They have not given much in the way of an answer, but today I read this article.
The Economist on the rise of state capitalism
Not sure this is a 'new' economy; merely a formalization of the existing one. The 'traditional' model has a few companies spending large amounts of lobbying money to keep and maintain contracts with the government; the new model tranfers that money to bloated bureaucracies. In both cases, the money doesn't go towards promoting new companies and investments. The more things change...
I think that it will work against competive market, but it is model that seems to provide the right complements to give many companies and nations a big boost in productivity and growth.
But I agree that big business competes hard for that advantage in Washington. Maybe there is less need to be competitive and innovative if you can get a nice assist, from your Uncle.
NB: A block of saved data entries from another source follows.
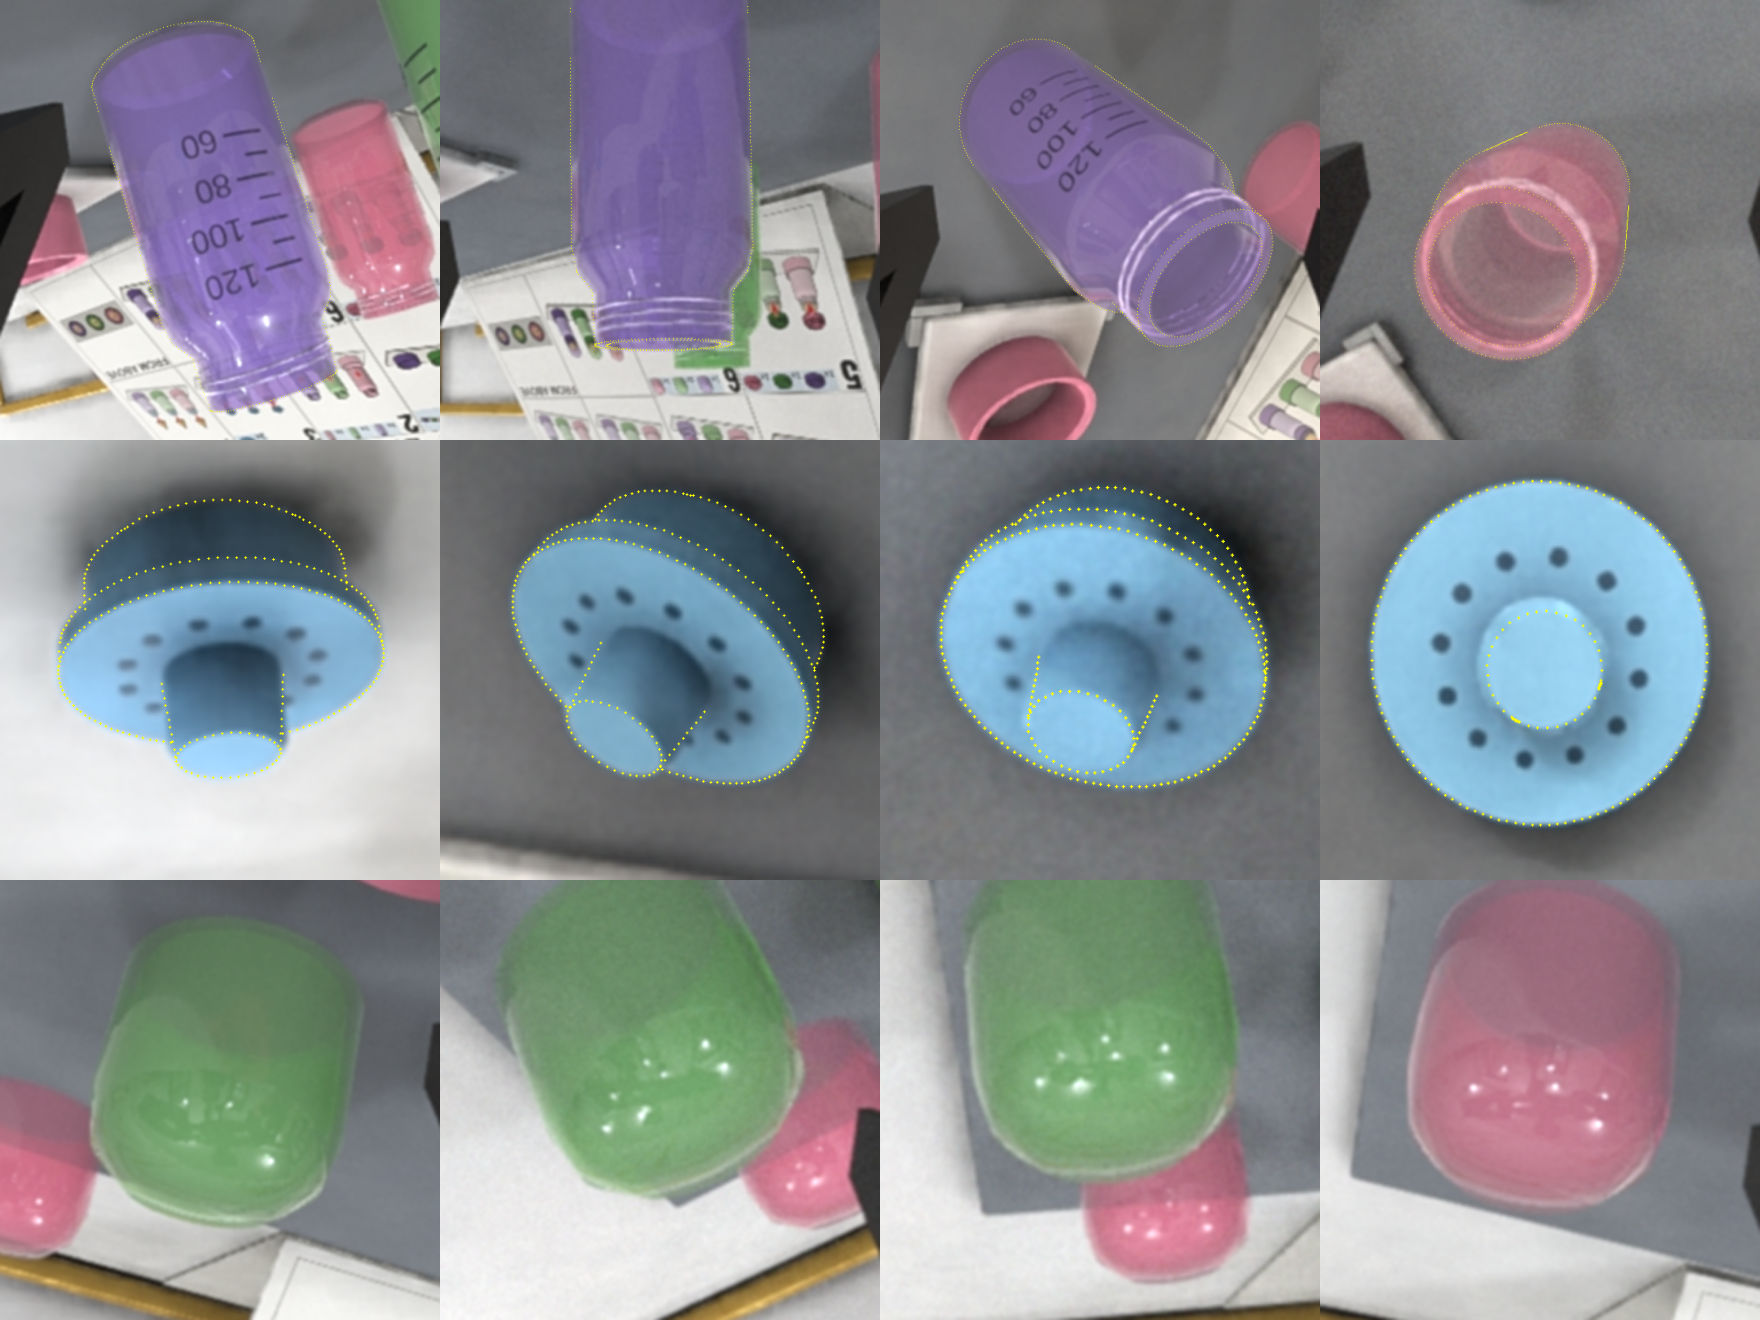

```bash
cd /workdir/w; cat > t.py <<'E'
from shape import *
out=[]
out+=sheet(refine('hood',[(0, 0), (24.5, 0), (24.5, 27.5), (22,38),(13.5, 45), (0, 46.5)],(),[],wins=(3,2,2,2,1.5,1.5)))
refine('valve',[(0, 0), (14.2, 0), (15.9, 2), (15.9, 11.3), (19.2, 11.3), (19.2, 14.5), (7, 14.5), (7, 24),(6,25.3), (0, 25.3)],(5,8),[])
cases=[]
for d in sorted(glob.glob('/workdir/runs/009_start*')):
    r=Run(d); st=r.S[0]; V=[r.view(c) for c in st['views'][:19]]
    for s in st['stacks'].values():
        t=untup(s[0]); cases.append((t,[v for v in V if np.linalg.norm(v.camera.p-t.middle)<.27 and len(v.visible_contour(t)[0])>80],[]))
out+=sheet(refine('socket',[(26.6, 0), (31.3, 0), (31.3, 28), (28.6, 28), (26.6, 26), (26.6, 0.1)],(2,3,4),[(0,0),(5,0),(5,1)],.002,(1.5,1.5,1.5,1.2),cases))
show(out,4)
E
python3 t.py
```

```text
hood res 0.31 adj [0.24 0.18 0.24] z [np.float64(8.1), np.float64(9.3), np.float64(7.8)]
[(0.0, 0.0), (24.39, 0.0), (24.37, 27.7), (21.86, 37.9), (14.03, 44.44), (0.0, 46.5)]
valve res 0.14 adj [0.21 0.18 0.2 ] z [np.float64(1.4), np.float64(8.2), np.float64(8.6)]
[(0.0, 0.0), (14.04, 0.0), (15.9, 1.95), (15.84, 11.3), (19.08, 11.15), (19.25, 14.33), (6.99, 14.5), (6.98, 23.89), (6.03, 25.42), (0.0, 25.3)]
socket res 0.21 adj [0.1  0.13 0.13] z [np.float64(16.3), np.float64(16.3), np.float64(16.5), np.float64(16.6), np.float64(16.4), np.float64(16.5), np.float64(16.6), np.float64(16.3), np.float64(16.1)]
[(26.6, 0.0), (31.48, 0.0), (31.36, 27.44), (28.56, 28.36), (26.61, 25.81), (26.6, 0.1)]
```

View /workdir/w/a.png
But what the companies are being competitive and innovative in is getting tax dollars; not actual production and R & D of products and services.
I keep asking for a like button...
Now though, this State Capitalism is a model taking form in China and third world economies, apparently. I am certain that I don't understand it quite well enough.
Does it change the global economic model? Can private companies compete with state run companies? Does it give these state corporations wage controls and other special advantages, in addition to fairly large access to capital? Will it impact growth and innovation?
Will it the new 21st century economy, shifting fortunes away from the west to the developing nations?
Interesting, and perhaps related.
Did you have a chance to read the whole Report? I'm a little behind in my reading so I just finished it today.
The bottom line from The Economist was that state capitalism is pretty good for helping developing economies catch up to the rich world, but, in the end, it is likely to be at best a way station to an economy dominated by truly private businesses.
The Economist identified several problems with the state capitalism model. First, state-owned enterprises (SOEs) have a return on capital that is significantly below the average private company. This matters because, in the long run, the businesses and economies that most effectively use capital are the ones that are most likely to prosper. Second, even in countries that have successfully employed state capitalism so far (like China) the corruption is overwhelming. Many politicians look at SOEs as places to park relatives and friends for a nice salary (by world standards cronyism in the U.S. is low). Third, beyond just using SOEs for personal reasons, government officials generally cannot resist meddling in the business affairs of the SOEs. Singapore has been one of the best countries at keeping out of the business affairs of the SOEs, but even there there is a lot of meddling in business affairs by Western standards. Fourth, most state capitalist systems exist in authoritarian political environments that almost always discourage innovative and creative thinking. Innovative and creative thinking generally redounds to the government's detriment because such thinking cannot usually be restricted just to the field of business. Innovative and creative thinkers generally have a need to express themselves in all manner of fields. You are more likely to have political unrest and agitation for an open and democratic political system once you get enough innovative and creative thinkers who have enough money to have a fairly high stake in how the government uses their money. If you want to have the ability to sustain economic growth beyond the sophisticated mimicry that most SOEs have so far employed, you need to be able to develop innovative and creative thinkers so that they can dream up the new products and services that the company will provide.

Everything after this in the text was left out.